NHTSA livestreaming Driving Behavioral Change in Traffic Safety conference, March 10 & 11

When I found out that NHTSA was holding a Driving Behavioral Change in Traffic Safety conference, I asked if they were going to be livestreaming this important event. The event coordinator said they would be and that she would let me know details when they were available.

Here is that information:

Thank you for your interest in the Driving Behavioral Change in Traffic Safety conference that is taking place Thursday, March 10 and Friday, March 11 in Washington.  The event will run from 8:30 – 4:30 on Thursday and from 8:30 – Noon on Friday.

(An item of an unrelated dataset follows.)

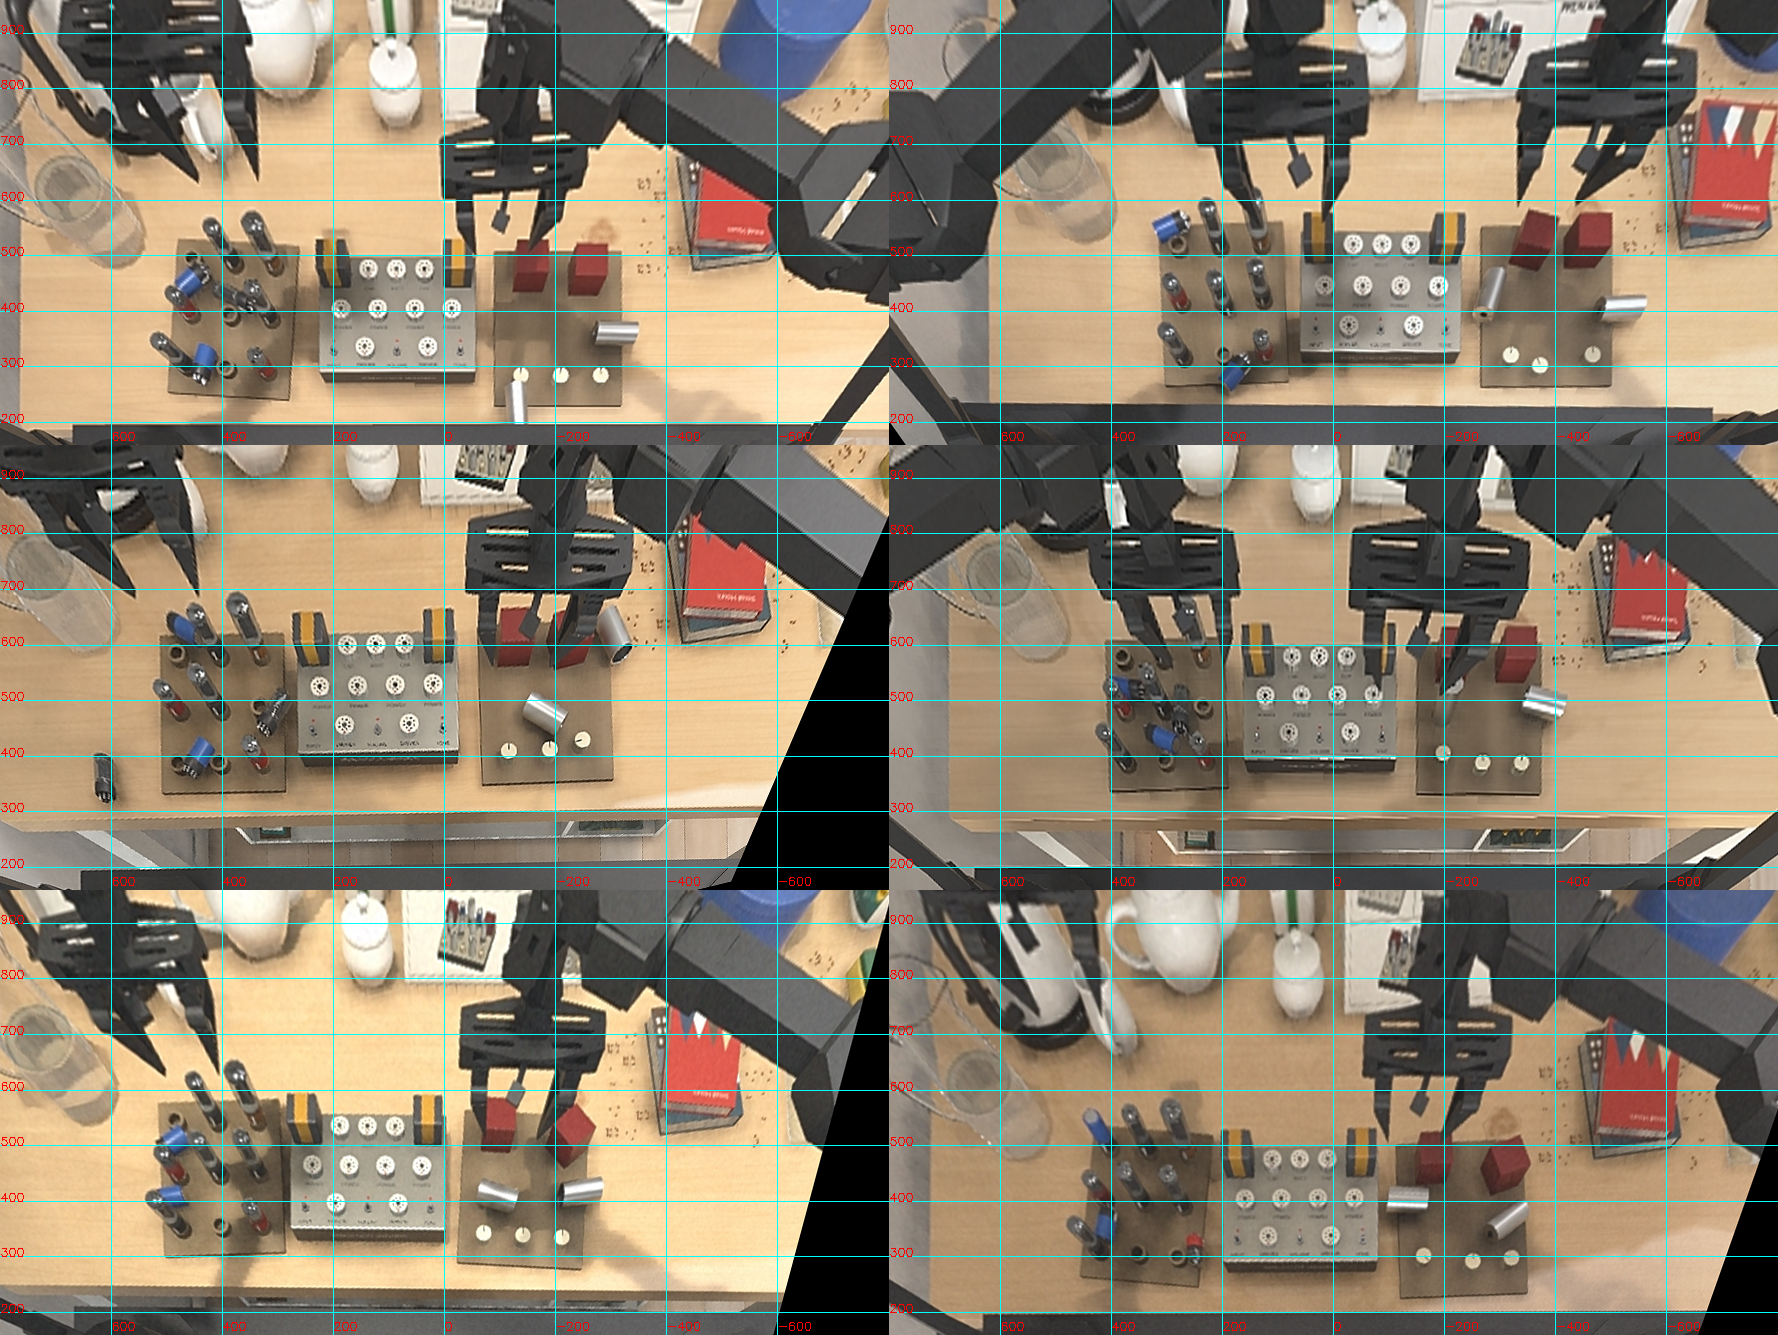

NHTSA will be streaming this event live  at http://www.nhtsa.gov/nhtsa/symposiums/index.html.  The link within that page for the webcast should be live this afternoon.

You may access the agenda by following this link: http://www.nhtsa.gov/nhtsa/symposiums/march2016/index.html
Please share these links with any of your colleagues who might be interested in watching this event.  Thank you.

I also asked if it would be taped and made available online. Here is the answer: The plan is for them to be recorded and posted after the event.  Our technical team tells me that they should be up Friday afternoon at the latest.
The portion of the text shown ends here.